Saat mengambil raport kelas setiap semester, aku selalu mendapatkan rangking satu dan itu
membuat  Ayah cukup senang. Saat pengambilan raport, wali kelasku berkata kepada  Ayah,
“Angel terlalu pandai untuk bersekolah di tempat seperti ini, apakah  Bapak berpikir untuk
menyekolahkannya di sekolah yang umum dan normal?”
“Tapi dia masih terlalu kecil dan saya tidak yakin.”
“Kami para guru sepakat untuk mengatakan bahwa kemampuan pendidikan Angel setara dengan
anak kelas 6 SD di sekolah normal. Ia pandai berhitung, menulis dan menangkap apa yang kami
bicarakan lewat mulut  juga tampak seperti anak normal lainnya. Mungkin kesulitannya hanya tidak
dapat mendengar dan bicaranya kurang sempurna, tapi semua itu bukanlah masalah.”
“Lalu apa saran Ibu?”
“Semua pelajaran telah ia serap dengan baik. Walau usianya saat ini baru  delapan tahun, tapi ia
sudah belajar dengan  anak usia tiga belas tahun tahun. Mungkin lebih baik ia disekolahkan di
tempat yang normal. Saya yakin Angel bahkan bisa lebih pintar dari anak-anak normal lainnya.”
“Akan kami pikirkan, karena sulit untuk membayangkan Angel sekolah umum.  Saya takut ia tidak
siap dan tidak bisa diterima.”
“Bapak tidak perlu  pesimis begitu. Sekarang, kami guru-guru akan fokus untuk mengajarkan Angel
untuk bahasa isyarat sehingga ia dapat dengan cepat sekolah di tempat normal. Yang terpenting
sekarang  adalah kita menyiapkan dia untuk ke depannya. Banyak kok anak-anak seperti Angel yang
akhirnya memutuskan untuk sekolah di tempat umum dan selama ini tidak ada masalah.”
Ayah hanya terdiam kemudian kami pulang ke rumah. Ketika makan malam,  Ayah dan  Nenek
berdiskusi, sepertinya Nenek sedikit tidak setuju dengan pendapat  Ayah. Ia lebih berharap aku
bersekolah di tempat yang lama karena ia tidak ingin aku terluka oleh anak-anak normal lain seperti
ia melihatku ketika di taman dulu. Ketika malam saatnya tidur,  Ayah mengantarkan aku hingga ke
ranjang lalu mengajakku untuk bicara sebelum tidur.
“Angel, apakah kamu merasa diri kamu berbeda dengan anak-anak lain?”  tanya Ayah tampak serius.
“TIdak,” jawabku.
“Angel, apakah kamu tau, bahwa kamu adalah seorang tunarungu?”
“Tunarungu, bukannya semua teman-temanku juga tunarungu?”

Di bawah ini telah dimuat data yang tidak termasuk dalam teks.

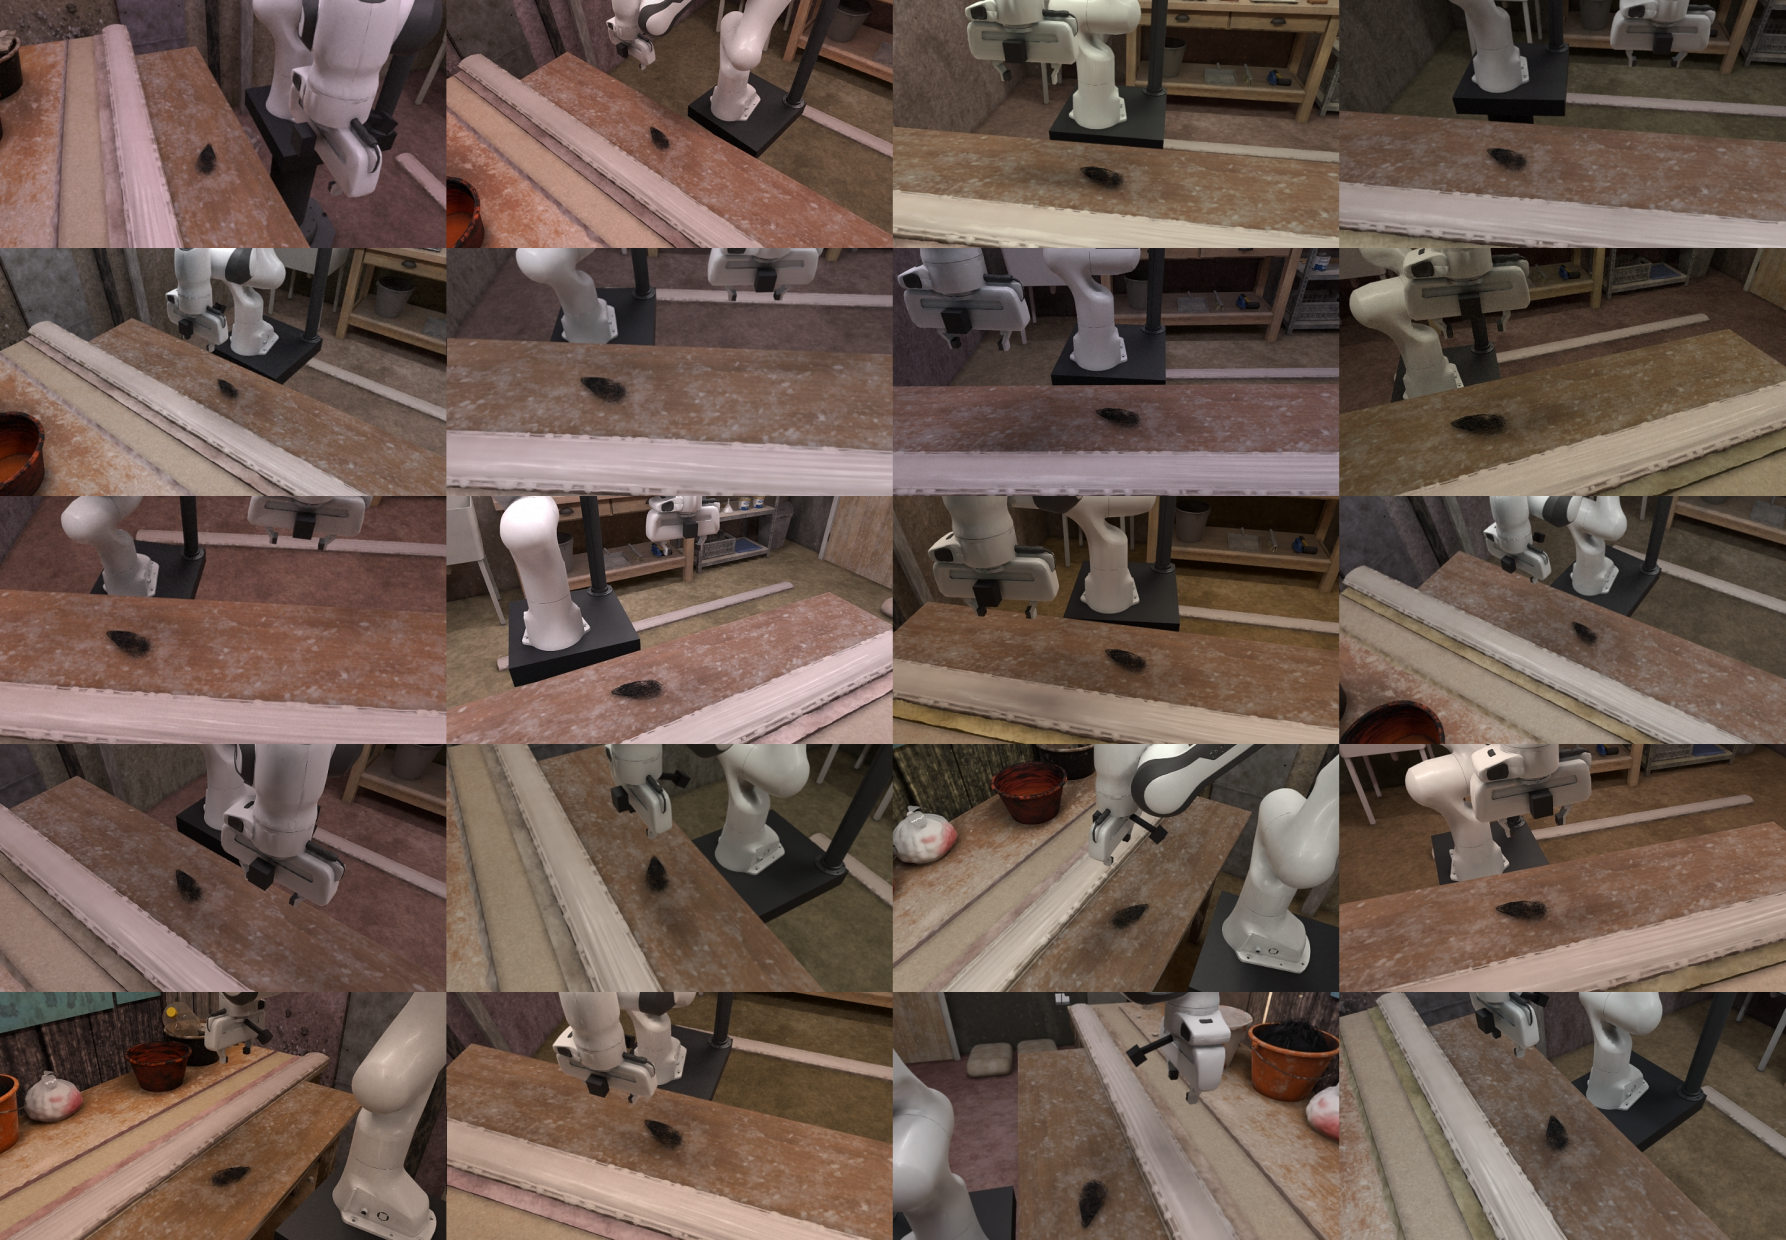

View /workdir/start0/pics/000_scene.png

“Tidak semua anak-anak yang kamu tau itu adalah tunarungu. Kamu berbeda Angel. Kamu tidak
dapat mendengar dan  hanya sedikit dari anak-anak lain yang bisa mendengar. Bisa kamu pahami?”
Aku terdiam seperti tampak tidak mengerti.
“Baiklah, kalau begitu kamu  lekas tidur sana,” kata Ayah menyerah dan hendak pergi. Aku meraih
tangannya sambil berkata.
“Ayah, yang aku tau tentang diriku, aku hanya ingin bersamamu. Itu saja cukup. Aku tau, aku tidak
mendengar dan tidak mengerti apa itu mendengar, tapi aku merasa cukup dengan keadaanku saat
ini. Aku bahagia memiliki teman-teman yang bisa bermain bersamaku. Tidak sulit buat aku bicara
dengan mereka.”
“Tapi kelak kamu harus mencoba untuk hidup dengan lingkungan berbeda. Karena kamu akan terus
tumbuh menjadi besar.”
“Hmm… teman-temanku juga akan tumbuh dewasa dan sama dengan kondisiku.”
“Kamu memangnya tidak ingin punya teman yang bisa mendengar?”
Aku terdiam. Belum pernah terpikir olehku memiliki teman yang bisa mendengar, malah berpikir
bahwa bisa mendengar adalah sesuatu yang aneh.
“Aku tidak pernah berpikir tentang itu,” jawabku.
“Baiklah, lupakan pertanyaan  Ayah hari ini, lekas tidur. Besok kamu kan harus sekolah. Ayah tidak
ingin kamu terlambat bangun. Oke?”
“Oke,” jawabku.
“Selamat malam Ayah…” ucapku pada  Ayah yang langsung menjawab dengan tersenyum.
Sejak malam itu, aku mulai berpikir tentang sebuah pertanyaan dari Ayah. Apakah aku bisa memiliki
teman lain selain teman-temanku  yang tunarungu? Bagaimana rasanya memiliki teman yang bisa
mendengar? Bagiku, melihat orang lain bicara adalah sesuatu yang aneh. Dalam  duniaku hanya ada
satu cara untuk berkomunikasi yaitu lewat bahasa tangan. Ayah sungguh membuatku bingung dan
berpikir tanpa henti dengan pertanyaan-pertanyannya.